Hail version: 0.2.75-52791e9868e4
Error summary: MethodTooLargeException: Method too large: __C514Compiled.__m516split_Let_region6_8052 (L__C9213__m516split_LetSpills;)V
ERROR: (gcloud.dataproc.jobs.submit.pyspark) Job [19569c6f88d54662afe2c56ab0ee51fb] failed with error:
Google Cloud Dataproc Agent reports job failure. If logs are available, they can be found at:
https://console.cloud.google.com/dataproc/jobs/19569c6f88d54662afe2c56ab0ee51fb?project=broad-mpg-gnomad&region=us-central1
gcloud dataproc jobs wait '19569c6f88d54662afe2c56ab0ee51fb' --region 'us-central1' --project 'broad-mpg-gnomad'
https://console.cloud.google.com/storage/browser/dataproc-faa46220-ec08-4f5b-92bd-9722e1963047-us-central1/google-cloud-dataproc-metainfo/ca21d0ac-2117-4224-a272-a36d7774a17a/jobs/19569c6f88d54662afe2c56ab0ee51fb/
gs://dataproc-faa46220-ec08-4f5b-92bd-9722e1963047-us-central1/google-cloud-dataproc-metainfo/ca21d0ac-2117-4224-a272-a36d7774a17a/jobs/19569c6f88d54662afe2c56ab0ee51fb/driveroutput
Traceback (most recent call last):
  File "/Users/kchao/anaconda3/envs/hail/bin/hailctl", line 8, in <module>
    sys.exit(main())
  File "/Users/kchao/anaconda3/envs/hail/lib/python3.7/site-packages/hailtop/hailctl/__main__.py", line 100, in main
    cli.main(args)
  File "/Users/kchao/anaconda3/envs/hail/lib/python3.7/site-packages/hailtop/hailctl/dataproc/cli.py", line 122, in main
    jmp[args.module].main(args, pass_through_args)

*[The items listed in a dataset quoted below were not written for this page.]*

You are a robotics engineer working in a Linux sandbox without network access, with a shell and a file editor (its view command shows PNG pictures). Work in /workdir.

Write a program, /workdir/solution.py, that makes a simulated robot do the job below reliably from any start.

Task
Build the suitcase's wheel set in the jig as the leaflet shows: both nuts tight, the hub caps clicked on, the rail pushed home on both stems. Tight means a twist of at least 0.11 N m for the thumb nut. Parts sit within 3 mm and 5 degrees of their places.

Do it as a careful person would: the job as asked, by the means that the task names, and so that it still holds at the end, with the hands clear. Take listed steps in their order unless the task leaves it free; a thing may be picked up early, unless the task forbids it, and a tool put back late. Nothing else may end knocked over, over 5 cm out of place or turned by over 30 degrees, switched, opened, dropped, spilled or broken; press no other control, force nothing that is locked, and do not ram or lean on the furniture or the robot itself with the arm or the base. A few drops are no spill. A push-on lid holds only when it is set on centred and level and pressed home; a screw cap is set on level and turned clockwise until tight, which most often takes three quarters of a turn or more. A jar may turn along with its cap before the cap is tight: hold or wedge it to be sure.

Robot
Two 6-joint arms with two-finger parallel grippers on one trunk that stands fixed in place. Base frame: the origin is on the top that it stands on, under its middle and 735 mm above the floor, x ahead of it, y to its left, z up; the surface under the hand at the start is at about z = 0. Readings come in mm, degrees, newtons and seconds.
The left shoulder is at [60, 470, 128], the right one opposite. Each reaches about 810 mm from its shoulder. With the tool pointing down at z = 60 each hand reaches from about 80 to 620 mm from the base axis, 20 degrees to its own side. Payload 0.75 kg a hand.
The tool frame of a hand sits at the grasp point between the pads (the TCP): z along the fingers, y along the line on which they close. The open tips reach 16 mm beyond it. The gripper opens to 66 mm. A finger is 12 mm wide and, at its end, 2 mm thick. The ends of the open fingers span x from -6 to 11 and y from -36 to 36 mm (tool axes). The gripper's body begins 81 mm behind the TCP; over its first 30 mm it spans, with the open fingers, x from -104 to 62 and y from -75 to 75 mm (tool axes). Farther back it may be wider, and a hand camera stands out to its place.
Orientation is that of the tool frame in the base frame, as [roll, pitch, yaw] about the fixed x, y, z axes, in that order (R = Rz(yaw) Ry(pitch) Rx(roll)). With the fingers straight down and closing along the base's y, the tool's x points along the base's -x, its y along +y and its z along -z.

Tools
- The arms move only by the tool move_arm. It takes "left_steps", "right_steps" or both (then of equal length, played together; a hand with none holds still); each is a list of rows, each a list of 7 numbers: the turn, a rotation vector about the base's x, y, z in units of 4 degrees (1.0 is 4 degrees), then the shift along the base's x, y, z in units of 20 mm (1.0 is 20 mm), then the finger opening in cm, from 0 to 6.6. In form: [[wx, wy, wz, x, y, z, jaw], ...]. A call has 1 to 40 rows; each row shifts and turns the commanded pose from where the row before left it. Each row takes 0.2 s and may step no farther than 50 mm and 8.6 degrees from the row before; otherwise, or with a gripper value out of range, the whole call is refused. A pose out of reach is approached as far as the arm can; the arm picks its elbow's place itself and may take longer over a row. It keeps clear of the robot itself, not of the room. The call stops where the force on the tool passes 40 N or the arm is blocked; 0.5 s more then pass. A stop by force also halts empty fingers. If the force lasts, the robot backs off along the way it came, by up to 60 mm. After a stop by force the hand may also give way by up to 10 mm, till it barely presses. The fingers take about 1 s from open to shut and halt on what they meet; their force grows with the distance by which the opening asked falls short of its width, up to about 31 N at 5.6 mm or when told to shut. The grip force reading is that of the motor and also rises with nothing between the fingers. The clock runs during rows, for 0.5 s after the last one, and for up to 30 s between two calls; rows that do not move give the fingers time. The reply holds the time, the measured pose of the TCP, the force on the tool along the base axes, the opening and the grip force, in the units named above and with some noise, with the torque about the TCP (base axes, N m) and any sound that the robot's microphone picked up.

  File "/Users/kchao/anaconda3/envs/hail/lib/python3.7/site-packages/hailtop/hailctl/dataproc/submit.py", line 78, in main
    gcloud.run(cmd)
  File "/Users/kchao/anaconda3/envs/hail/lib/python3.7/site-packages/hailtop/hailctl/dataproc/gcloud.py", line 9, in run
    return subprocess.check_call(["gcloud"] + command)
  File "/Users/kchao/anaconda3/envs/hail/lib/python3.7/subprocess.py", line 328, in check_call
    raise CalledProcessError(retcode, cmd)
subprocess.CalledProcessError: Command '['gcloud', 'dataproc', 'jobs', 'submit', 'pyspark', 'pipeline/regional_constraint.py', '--cluster=kc', '--files=', '--py-files=/var/folders/xq/8jnhrt2s2h58ts2v0br5g8gm0000gp/T/pyscripts_1j7_3mzj.zip', '--properties=', '--', '--search-for-simul-breaks', '--slack-channel', '@kc (she/her)', '--chisq-threshold', '6.6']' returned non-zero exit status 1.

I’ll send the log via email. I don’t think there are any other fields I can drop from that table – is there something else I could try to bypass this new error?

Does this pipeline include the part_min_and_max code we spoke about in the other thread?